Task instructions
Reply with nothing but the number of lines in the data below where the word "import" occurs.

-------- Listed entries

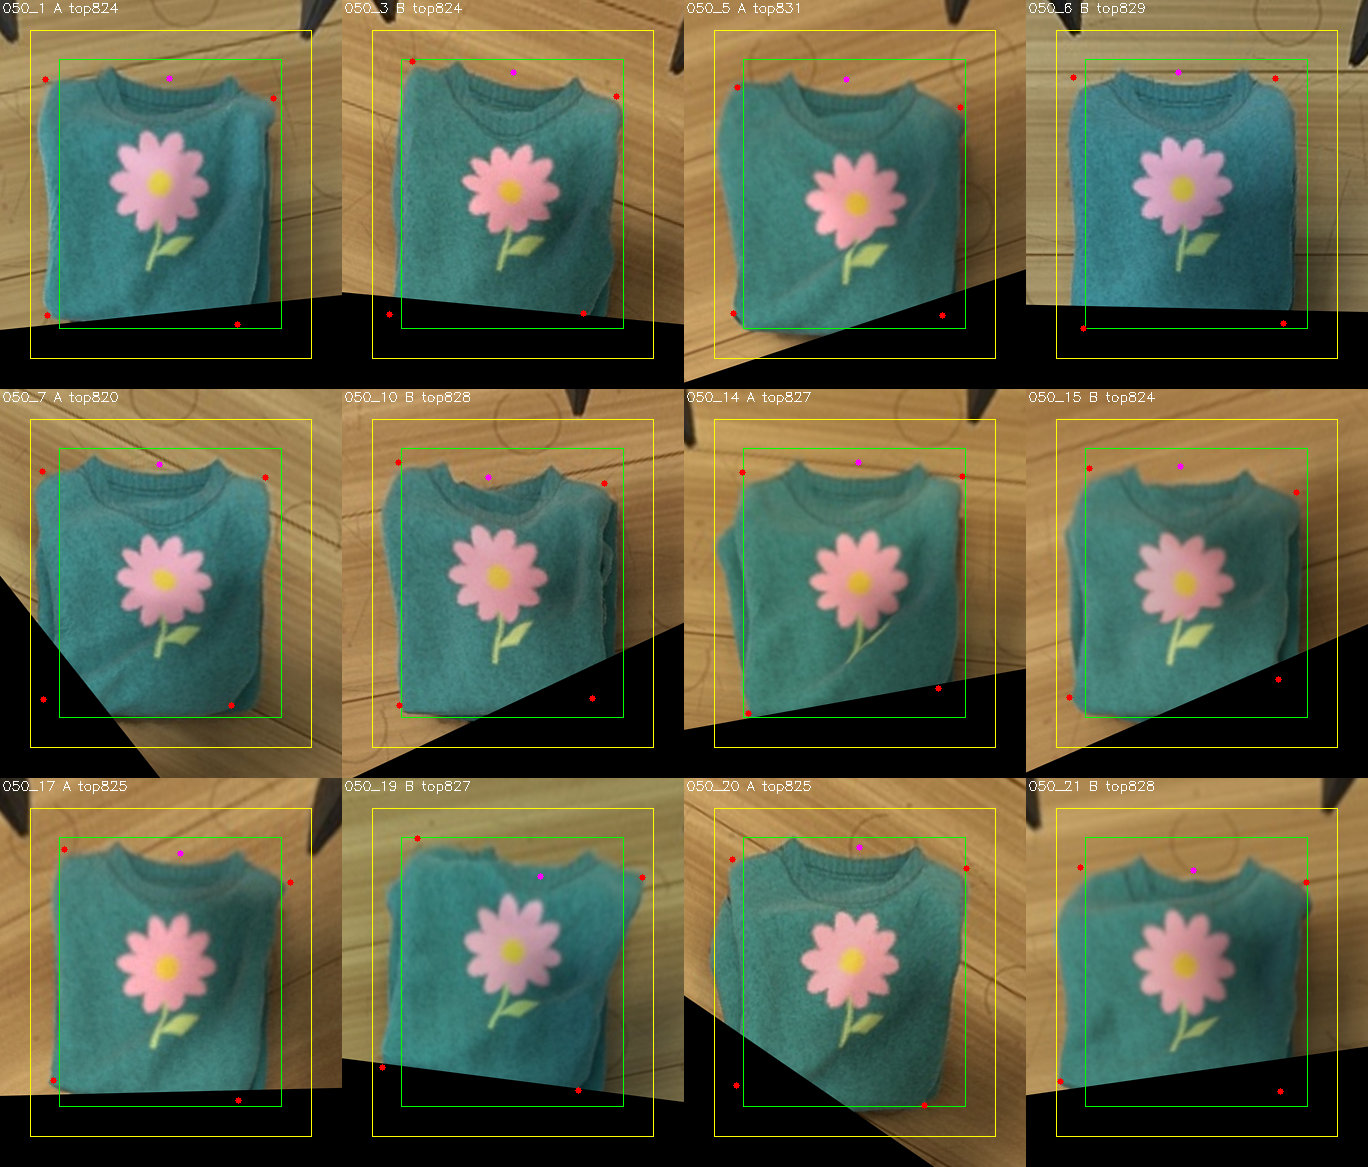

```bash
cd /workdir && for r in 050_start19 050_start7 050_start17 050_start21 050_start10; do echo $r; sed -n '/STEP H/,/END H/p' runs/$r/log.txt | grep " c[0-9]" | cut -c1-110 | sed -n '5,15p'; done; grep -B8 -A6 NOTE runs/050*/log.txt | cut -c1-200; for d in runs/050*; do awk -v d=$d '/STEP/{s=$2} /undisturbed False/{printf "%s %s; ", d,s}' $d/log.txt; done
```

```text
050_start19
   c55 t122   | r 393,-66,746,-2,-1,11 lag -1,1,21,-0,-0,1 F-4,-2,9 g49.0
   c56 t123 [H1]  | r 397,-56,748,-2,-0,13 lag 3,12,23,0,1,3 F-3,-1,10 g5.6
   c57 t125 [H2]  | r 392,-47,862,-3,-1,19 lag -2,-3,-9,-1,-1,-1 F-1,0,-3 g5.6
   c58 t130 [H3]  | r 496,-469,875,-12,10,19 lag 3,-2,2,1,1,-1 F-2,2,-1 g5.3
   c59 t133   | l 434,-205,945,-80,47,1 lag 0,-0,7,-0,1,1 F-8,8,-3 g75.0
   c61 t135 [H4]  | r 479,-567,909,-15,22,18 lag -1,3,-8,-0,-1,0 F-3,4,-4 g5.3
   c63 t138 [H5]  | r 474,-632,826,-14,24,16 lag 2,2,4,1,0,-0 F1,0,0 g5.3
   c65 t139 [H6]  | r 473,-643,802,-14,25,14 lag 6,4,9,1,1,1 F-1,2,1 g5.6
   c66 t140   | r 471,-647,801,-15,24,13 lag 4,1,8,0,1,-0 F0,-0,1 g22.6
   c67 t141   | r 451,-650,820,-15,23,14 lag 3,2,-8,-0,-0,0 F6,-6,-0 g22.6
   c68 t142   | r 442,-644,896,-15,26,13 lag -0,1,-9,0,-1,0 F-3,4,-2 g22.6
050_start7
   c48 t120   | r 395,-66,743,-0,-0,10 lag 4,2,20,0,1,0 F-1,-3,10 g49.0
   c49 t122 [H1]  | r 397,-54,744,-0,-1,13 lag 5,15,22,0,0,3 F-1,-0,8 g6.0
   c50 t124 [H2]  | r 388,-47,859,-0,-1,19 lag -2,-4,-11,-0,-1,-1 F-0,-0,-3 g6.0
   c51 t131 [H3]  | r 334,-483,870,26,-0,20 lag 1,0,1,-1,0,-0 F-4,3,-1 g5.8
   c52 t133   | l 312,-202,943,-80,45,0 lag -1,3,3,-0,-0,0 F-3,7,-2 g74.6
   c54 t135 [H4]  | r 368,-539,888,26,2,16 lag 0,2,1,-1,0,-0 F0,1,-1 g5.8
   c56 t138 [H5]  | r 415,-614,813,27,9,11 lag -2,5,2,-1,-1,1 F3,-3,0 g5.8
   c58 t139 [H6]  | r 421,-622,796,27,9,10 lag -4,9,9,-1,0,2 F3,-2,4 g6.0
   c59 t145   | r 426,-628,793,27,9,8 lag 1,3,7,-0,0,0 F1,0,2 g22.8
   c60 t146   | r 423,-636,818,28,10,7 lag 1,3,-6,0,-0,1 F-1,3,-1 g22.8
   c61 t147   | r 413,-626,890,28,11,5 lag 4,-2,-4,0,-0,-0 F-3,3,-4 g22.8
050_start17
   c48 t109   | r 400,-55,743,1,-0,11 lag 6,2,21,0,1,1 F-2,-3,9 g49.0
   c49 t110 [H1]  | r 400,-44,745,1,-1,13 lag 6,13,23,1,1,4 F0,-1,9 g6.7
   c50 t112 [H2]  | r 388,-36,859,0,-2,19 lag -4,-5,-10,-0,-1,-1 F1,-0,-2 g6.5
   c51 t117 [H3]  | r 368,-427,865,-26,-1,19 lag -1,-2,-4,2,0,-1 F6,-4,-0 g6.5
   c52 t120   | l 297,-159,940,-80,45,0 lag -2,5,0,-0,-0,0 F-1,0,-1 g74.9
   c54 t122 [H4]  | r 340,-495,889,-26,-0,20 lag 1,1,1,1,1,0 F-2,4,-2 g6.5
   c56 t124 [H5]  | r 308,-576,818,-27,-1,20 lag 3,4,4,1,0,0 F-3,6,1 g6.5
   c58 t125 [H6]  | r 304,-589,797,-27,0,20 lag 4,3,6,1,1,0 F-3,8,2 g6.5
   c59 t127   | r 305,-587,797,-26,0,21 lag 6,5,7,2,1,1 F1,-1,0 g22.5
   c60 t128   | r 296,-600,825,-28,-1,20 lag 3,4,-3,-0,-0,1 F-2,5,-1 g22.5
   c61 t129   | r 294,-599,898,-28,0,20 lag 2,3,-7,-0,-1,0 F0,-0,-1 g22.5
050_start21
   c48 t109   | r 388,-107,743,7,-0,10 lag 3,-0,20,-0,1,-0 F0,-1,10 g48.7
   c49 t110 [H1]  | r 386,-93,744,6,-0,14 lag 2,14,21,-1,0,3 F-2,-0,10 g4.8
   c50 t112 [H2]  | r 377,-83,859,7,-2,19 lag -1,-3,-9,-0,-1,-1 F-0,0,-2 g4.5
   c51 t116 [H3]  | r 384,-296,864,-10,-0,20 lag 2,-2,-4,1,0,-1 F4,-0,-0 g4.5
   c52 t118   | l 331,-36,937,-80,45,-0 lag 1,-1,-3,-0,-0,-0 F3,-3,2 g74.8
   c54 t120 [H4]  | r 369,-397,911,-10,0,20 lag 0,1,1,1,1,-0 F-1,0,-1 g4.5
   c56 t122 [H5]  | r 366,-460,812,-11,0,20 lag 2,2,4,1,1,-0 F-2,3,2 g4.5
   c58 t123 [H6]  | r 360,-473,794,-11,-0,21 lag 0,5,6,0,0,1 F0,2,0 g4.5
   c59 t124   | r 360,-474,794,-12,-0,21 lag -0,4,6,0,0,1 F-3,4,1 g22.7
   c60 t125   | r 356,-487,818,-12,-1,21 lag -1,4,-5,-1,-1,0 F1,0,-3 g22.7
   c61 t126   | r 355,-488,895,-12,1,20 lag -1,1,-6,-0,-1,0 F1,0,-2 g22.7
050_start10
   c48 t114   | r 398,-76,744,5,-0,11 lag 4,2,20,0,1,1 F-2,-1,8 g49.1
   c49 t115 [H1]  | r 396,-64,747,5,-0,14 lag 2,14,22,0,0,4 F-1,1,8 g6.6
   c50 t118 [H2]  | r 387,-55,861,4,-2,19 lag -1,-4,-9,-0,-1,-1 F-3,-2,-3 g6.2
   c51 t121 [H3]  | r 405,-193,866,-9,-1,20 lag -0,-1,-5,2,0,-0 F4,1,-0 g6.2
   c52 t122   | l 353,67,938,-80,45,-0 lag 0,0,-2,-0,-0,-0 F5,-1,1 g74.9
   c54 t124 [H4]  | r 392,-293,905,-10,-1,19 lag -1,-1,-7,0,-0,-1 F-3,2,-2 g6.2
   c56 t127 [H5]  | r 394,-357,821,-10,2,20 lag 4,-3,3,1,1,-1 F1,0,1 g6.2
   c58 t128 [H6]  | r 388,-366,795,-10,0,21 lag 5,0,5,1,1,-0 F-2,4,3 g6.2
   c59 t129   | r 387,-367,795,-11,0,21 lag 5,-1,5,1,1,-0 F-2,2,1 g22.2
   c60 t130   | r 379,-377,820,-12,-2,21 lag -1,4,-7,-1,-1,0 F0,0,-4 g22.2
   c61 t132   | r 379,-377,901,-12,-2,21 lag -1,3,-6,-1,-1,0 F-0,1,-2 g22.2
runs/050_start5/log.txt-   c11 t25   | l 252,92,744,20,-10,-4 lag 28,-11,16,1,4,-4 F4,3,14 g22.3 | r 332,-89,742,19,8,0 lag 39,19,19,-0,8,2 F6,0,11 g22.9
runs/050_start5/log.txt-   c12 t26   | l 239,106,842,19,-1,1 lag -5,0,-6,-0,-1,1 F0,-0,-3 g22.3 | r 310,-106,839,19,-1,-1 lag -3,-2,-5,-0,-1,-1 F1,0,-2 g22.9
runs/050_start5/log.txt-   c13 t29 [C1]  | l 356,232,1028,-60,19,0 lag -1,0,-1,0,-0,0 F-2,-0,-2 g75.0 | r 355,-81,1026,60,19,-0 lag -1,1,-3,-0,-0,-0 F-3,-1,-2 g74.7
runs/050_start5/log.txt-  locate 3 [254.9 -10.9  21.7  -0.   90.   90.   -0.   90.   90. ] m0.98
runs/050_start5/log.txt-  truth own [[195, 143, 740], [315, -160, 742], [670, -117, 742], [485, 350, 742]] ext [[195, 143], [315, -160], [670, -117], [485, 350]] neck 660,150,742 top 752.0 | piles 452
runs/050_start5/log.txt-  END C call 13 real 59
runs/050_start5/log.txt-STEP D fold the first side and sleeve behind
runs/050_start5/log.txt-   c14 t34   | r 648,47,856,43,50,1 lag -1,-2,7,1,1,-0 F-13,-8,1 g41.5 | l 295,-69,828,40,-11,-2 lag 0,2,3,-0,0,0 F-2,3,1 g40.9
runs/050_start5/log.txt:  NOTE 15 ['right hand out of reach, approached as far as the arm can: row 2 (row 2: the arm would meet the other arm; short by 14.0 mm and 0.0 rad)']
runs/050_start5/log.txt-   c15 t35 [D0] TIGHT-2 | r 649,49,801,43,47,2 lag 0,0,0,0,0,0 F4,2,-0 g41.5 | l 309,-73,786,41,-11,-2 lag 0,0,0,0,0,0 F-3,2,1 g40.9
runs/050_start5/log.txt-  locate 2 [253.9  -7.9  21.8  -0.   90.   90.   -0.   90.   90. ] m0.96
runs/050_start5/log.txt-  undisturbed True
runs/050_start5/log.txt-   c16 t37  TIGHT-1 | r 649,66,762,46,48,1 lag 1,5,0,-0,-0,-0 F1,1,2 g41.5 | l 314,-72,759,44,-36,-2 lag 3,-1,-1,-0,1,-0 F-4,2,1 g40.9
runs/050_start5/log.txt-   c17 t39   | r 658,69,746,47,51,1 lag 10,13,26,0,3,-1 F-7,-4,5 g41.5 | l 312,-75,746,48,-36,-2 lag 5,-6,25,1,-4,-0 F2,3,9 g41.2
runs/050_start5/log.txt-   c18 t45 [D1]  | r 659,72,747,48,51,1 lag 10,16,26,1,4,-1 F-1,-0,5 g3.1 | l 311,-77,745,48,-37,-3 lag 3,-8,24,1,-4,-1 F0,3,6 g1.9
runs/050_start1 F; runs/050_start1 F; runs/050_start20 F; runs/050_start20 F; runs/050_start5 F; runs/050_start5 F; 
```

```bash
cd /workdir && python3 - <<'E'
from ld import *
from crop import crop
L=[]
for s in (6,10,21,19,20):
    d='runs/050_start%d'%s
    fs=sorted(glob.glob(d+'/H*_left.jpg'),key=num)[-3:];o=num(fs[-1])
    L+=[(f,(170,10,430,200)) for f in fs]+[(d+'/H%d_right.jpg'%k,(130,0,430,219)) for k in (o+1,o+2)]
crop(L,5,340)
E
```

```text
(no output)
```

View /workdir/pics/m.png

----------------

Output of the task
2